Les paramédics décident néanmoins de la transporter à l’hôpital pour que les médecins aient un œil sur elle, au cas où son état de santé se dégraderait.

« Si on était arrivés 10 minutes plus tard, on l’aurait retrouvée inconsciente. Et si personne n’avait appelé le 911, on aurait pu la retrouver morte ou en arrêt respiratoire », souligne M. Arruda-Aguiar.

Après avoir réglé le transport de la jeune femme vers l’hôpital, il remonte dans sa voiture pour vérifier si un autre appel est entré entre-temps.

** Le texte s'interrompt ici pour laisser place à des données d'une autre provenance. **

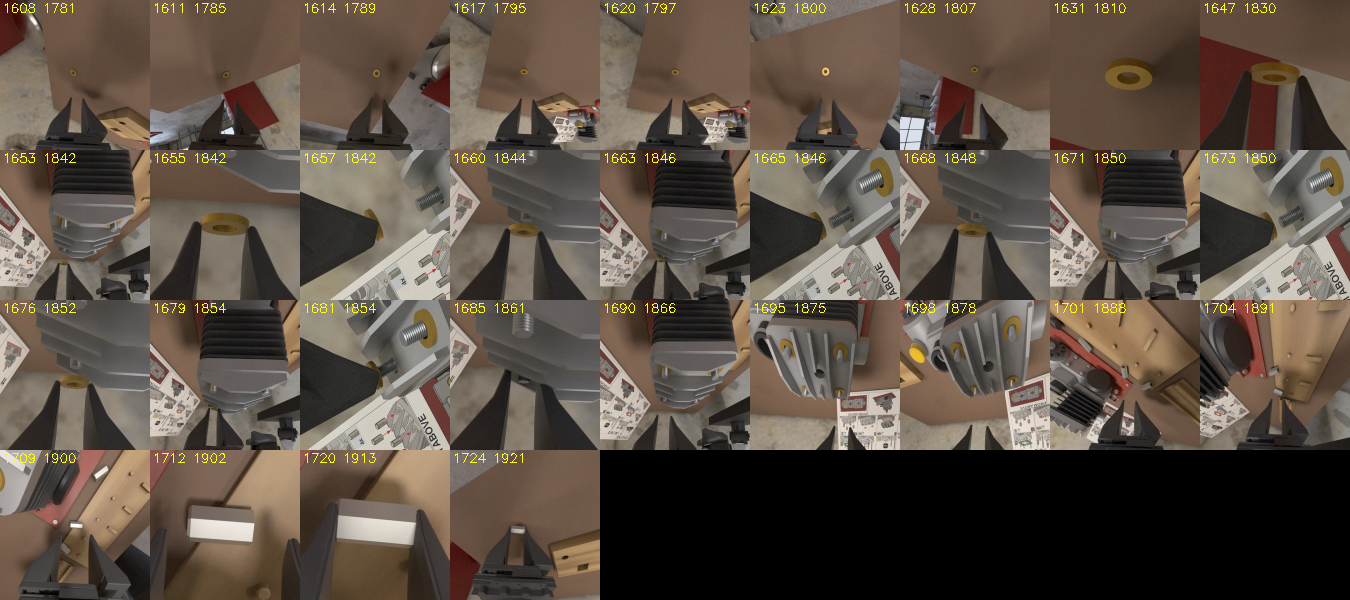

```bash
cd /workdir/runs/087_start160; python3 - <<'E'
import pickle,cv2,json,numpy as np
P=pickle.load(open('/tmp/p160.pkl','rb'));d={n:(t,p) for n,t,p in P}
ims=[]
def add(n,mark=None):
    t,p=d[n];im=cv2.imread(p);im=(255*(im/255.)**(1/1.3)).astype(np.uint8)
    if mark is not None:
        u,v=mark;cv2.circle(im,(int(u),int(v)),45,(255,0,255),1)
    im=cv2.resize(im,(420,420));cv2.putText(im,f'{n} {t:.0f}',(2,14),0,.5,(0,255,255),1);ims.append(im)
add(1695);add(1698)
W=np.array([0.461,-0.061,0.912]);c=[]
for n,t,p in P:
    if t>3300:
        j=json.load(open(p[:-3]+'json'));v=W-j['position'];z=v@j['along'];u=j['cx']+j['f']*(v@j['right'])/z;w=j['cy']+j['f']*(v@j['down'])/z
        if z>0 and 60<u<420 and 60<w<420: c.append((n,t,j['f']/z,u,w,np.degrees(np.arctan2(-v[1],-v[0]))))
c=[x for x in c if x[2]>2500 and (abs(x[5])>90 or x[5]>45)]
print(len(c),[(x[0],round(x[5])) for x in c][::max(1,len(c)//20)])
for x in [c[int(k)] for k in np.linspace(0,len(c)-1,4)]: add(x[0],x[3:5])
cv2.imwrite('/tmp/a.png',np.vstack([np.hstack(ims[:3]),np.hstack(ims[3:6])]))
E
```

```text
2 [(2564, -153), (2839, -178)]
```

Une soirée avec Urgences-santé

La Presse a accompagné Joshua Arruda-Aguiar pendant une bonne partie de son quart de travail. De 17 h à 5 h du matin, celui-ci coordonne le parc d’ambulances d’Urgences-santé et vient en aide aux paramédicaux sur le terrain, en particulier sur des situations délicates. Les surdoses en font partie.

Si une personne est retrouvée à terre, inconsciente ou semi-consciente, avec de la difficulté à parler et, surtout, à respirer : il s’agit d’une urgence critique. Les pompiers, les paramédicaux et la police convergent alors vers le lieu du signalement, gyrophares allumés et sirènes hurlantes, slalomant parfois à plus de 100 km/h, à contresens, entre les véhicules et les cônes orange.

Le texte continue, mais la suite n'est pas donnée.